- San Juan Nepomuceno
- Coordinates: 26°07′00″S 55°55′48″W﻿ / ﻿26.11667°S 55.93000°W
- Country: Paraguay
- Department: Caazapá
- Founded: November 20, 1797 for Lázaro de Rivera y Espinosa

Government
- • Intendente Municipal: Oscar Derlis Molinas Ruíz (ANR-HC)

Area
- • Total: 1,011 km^{2} (390 sq mi)

Population (2022)
- • Total: 28,233
- • Density: 27.93/km^{2} (72.33/sq mi)
- Time zone: UTC-04 (AST)
- • Summer (DST): UTC-03 (ADT)
- Postal code: 5880
- Area code: (595) (544)

= San Juan Nepomuceno, Paraguay =

San Juan Nepomuceno is a city and district in the Paraguayan department of Caazapá. It has the largest urban conglomeration of the department.

==Geography==
It lies 249 km southeast of the national capital city, Asunción, at the terminus of the Blas Garay highway.
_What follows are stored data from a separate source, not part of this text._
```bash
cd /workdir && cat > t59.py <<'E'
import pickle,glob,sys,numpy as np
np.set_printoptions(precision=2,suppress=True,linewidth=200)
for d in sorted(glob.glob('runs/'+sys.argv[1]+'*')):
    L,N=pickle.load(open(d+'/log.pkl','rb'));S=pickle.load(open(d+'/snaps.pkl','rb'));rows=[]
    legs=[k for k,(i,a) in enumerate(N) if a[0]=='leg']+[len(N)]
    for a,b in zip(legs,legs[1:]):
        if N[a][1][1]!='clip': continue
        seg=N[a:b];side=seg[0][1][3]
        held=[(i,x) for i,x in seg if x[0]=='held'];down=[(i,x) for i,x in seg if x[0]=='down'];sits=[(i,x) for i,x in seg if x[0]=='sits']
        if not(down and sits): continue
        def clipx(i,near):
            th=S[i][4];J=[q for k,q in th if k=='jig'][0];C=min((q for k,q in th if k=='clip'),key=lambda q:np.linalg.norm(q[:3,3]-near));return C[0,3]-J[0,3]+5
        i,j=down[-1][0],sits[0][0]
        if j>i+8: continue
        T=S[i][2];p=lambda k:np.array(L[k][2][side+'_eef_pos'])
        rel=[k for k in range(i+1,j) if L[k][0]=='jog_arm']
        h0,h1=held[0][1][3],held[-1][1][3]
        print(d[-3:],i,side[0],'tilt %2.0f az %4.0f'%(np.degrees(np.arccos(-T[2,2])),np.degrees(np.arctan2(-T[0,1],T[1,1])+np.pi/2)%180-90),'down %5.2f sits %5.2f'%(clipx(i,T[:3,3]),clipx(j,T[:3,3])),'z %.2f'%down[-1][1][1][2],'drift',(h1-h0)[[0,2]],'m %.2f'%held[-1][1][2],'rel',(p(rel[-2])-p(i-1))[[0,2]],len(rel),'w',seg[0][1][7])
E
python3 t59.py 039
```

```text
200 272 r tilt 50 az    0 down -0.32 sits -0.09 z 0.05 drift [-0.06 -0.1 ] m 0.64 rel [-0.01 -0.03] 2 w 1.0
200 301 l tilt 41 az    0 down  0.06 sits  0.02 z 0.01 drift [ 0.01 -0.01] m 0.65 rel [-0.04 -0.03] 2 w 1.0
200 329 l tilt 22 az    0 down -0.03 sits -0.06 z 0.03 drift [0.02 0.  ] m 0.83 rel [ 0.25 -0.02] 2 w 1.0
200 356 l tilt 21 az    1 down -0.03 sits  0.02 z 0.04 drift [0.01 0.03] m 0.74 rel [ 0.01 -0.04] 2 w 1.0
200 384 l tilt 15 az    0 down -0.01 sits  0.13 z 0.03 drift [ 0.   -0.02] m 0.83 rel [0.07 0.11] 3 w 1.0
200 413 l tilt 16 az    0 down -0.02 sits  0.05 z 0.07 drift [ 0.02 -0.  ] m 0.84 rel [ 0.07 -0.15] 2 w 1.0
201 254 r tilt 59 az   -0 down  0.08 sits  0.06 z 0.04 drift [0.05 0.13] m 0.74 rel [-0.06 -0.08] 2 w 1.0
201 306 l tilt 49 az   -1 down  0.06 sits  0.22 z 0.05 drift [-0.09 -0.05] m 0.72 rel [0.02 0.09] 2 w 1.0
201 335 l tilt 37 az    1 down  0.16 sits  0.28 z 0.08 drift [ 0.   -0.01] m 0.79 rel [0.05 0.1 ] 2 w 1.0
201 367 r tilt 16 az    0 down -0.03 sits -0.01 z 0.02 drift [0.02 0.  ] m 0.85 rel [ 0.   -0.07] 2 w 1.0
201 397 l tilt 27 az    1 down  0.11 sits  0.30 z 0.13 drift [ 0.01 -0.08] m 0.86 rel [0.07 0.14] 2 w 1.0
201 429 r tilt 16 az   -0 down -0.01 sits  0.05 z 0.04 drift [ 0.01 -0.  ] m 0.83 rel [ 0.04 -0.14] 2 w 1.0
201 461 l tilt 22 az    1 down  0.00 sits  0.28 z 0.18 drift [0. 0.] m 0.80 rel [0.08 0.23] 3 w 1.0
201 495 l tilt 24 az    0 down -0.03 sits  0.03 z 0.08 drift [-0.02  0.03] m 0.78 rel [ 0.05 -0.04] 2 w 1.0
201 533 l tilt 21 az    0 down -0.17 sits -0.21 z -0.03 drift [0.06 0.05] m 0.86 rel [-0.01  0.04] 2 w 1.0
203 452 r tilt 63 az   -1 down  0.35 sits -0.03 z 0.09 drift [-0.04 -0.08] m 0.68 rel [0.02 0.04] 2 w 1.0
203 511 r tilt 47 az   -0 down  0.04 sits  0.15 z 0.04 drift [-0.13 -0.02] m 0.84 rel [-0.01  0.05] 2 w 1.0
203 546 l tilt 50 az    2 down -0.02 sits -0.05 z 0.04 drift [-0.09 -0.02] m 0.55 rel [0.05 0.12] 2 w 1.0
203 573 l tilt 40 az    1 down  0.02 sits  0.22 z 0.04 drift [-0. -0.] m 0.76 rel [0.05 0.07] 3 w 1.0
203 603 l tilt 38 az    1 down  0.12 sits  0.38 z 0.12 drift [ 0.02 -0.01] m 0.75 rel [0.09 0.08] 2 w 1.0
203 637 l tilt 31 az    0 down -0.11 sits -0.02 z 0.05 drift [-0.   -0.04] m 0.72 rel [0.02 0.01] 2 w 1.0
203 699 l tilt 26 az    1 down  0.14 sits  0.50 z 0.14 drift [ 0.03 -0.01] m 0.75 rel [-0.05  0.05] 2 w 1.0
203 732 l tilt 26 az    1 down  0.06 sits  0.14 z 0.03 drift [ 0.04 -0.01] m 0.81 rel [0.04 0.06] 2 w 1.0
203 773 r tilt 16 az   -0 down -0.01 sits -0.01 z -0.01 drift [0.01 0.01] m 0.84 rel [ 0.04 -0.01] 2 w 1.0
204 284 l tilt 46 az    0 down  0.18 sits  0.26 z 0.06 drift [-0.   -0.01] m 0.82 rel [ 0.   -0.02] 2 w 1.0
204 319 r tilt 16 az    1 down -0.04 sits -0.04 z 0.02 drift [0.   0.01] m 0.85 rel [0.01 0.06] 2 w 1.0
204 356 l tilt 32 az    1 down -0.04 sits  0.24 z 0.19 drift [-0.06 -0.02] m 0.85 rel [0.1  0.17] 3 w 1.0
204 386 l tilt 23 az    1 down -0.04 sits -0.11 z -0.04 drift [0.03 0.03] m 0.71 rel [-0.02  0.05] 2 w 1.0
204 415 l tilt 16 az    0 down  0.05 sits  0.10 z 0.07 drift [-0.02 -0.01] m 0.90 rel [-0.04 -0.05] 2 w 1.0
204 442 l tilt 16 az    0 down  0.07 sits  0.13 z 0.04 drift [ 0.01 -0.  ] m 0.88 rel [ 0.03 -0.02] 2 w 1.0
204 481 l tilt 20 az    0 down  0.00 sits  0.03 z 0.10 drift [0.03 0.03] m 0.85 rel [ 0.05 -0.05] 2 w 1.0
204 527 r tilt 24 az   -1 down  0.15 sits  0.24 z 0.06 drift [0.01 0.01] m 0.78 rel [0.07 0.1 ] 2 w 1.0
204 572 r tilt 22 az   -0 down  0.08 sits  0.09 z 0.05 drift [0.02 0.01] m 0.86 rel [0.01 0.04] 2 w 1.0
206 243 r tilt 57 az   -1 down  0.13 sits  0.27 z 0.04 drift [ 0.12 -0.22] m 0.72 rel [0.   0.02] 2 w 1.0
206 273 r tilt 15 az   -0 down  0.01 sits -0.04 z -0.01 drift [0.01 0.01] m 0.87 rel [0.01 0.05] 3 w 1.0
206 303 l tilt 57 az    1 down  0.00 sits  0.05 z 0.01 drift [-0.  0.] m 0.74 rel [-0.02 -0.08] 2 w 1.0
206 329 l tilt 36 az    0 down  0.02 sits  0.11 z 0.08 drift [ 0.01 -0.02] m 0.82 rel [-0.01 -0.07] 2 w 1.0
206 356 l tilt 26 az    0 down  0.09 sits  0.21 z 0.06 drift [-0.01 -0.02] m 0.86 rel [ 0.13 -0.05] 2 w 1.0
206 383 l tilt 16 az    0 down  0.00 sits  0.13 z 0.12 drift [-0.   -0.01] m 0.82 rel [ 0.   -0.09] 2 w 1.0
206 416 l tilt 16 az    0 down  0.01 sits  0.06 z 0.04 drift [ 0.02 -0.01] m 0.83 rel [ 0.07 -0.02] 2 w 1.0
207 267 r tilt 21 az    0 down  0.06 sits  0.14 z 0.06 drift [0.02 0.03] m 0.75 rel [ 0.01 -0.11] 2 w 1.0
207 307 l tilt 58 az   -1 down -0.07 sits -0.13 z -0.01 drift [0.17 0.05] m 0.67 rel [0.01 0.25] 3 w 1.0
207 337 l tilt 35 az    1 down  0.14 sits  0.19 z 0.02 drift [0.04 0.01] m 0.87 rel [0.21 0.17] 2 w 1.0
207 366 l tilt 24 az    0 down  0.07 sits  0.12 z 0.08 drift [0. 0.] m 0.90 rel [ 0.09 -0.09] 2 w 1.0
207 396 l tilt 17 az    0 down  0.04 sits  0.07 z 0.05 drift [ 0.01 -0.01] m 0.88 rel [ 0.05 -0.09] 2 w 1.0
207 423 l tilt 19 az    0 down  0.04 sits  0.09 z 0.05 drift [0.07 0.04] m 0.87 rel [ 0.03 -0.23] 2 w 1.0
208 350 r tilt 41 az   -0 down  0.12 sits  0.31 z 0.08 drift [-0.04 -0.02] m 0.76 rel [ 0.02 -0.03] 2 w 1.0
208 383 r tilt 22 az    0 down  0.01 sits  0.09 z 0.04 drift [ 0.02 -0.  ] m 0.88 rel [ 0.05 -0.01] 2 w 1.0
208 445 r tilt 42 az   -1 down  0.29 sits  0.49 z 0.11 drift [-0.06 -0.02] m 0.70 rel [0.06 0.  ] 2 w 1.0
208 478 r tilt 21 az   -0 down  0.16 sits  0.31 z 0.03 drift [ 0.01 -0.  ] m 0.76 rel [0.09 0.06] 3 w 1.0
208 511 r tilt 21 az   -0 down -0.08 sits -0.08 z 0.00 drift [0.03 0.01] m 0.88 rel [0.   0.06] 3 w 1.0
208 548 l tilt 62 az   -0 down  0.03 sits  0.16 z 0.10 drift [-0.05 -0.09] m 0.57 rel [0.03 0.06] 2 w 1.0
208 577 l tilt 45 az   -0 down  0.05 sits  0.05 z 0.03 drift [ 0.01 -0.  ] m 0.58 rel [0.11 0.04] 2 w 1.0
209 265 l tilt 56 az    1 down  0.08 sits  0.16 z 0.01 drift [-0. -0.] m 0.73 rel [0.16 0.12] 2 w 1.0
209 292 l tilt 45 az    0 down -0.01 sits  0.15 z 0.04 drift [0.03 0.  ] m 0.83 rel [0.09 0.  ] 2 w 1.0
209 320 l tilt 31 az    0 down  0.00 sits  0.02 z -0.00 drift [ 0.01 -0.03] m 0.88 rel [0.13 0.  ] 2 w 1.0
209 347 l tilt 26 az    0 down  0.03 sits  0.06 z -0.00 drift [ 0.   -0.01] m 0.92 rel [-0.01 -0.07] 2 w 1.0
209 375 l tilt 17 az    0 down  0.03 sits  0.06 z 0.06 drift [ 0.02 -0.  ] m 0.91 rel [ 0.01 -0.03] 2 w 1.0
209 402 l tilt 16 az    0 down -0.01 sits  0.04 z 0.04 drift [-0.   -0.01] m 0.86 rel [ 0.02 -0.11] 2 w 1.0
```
Blas Garay is a spur of the national highway Number 8 and forks at a crossroads near the town of Ñumí. This district is located in the east of the department and shares borders with six districts of Caazapá (clockwise: N: General Higinio Morínigo, Abaí; E: Tavaí; S: Yuty; W: Buena Vista, Caazapá) and one of the Itapúa (Alto Verá).